010404
par François Brooks
Qui ramassera l'animal mort écrasé? Le col bleu. Qui accepte de ramasser ce dont vous voulez vous débarrasser, ordures ou vieilleries? Le col bleu. Qui répare la chaussée pour que vous y rouliez confortablement? Le col bleu. Qui éclaire les rues sombres pour vous éviter d'être attaqué la nuit? Le col bleu. Qui travaille avec les rats dans les égouts pour que vous puissiez chier l'esprit en paix? Encore le col bleu. Qui nettoie la crotte de chien laissée sur le trottoir et que vous contournez avec soin? Toujours le col bleu.
Le col bleu fait le travail du trou de cul qui est la porte d'évacuation de toutes les saletés du corps. Voilà pourquoi on le méprise parfois. On l'associe à ce qui nous répugne le plus : les déjections, la sale chaussée, les rues sombres.
La ville est-elle propre, carrossable et bien éclairée? On l'oublie vite pensant que c'est son état naturel. Erreur! Il n'y a pas un coin de la ville dont la propreté ne soit pas la cause des cols bleus. Il n'y a qu'à voir l'état des rues ou des parcs après une fête populaire. Mille papiers et déchets traînent partout. Repassez le surlendemain ; rien n'y paraît plus ; tout a été ramassé par magie sans qu'on ait eu même à y penser.

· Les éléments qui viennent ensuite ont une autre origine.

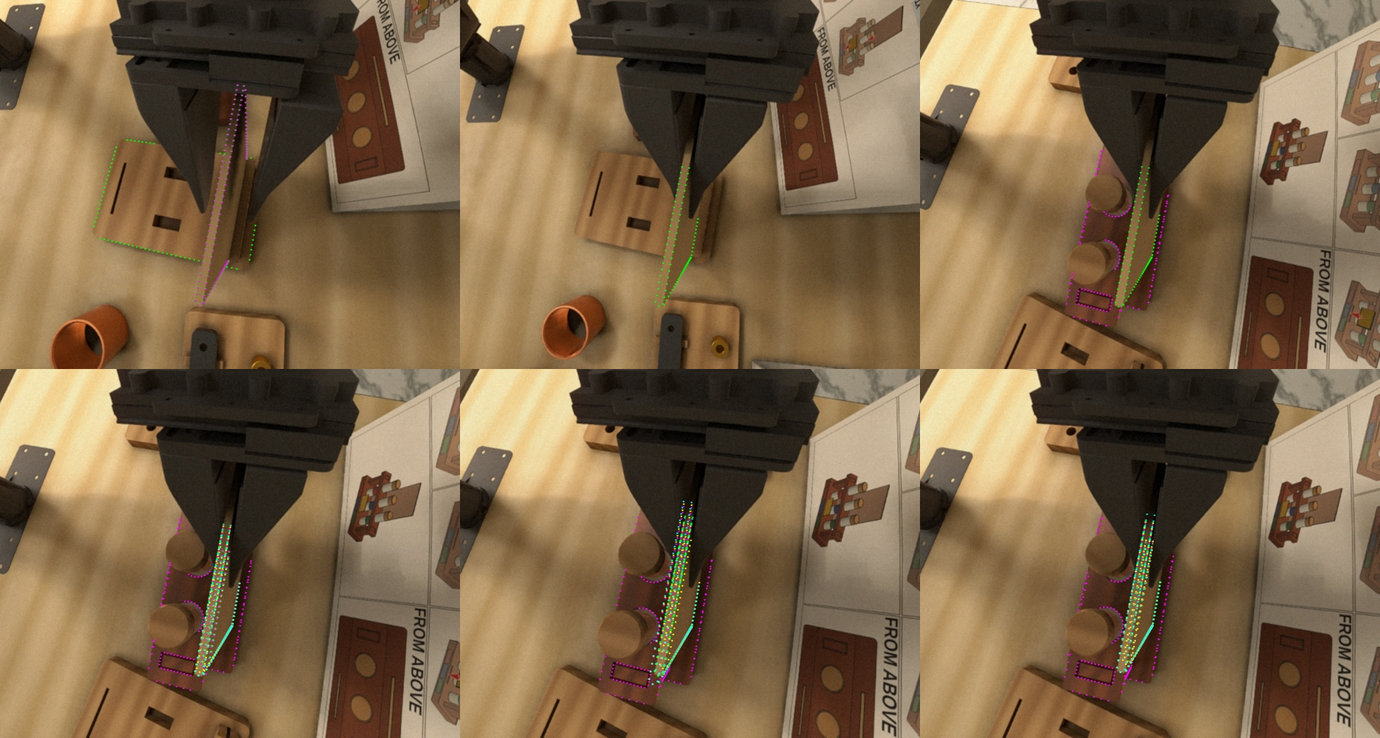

Loin d'être le fainéant méprisable dépeint généralement par ceux qui le méconnaissent, le col bleu est un héros de la petite semaine qui a le courage d'accomplir les plus basses besognes dans les conditions les plus pénibles. Il n'a pas la nausée facile ; il a le cœur à la bonne place. Vraiment, nous pouvons être fiers d'être col bleu. Peu de gens auraient notre courage. La main sale du confrère que je serre parfois, loin de me répugner, je l'aime ; elle représente pour moi toute la dignité d'un être humain qui travaille et qui, pour gagner sa vie, n'a pas peur de se salir les mains.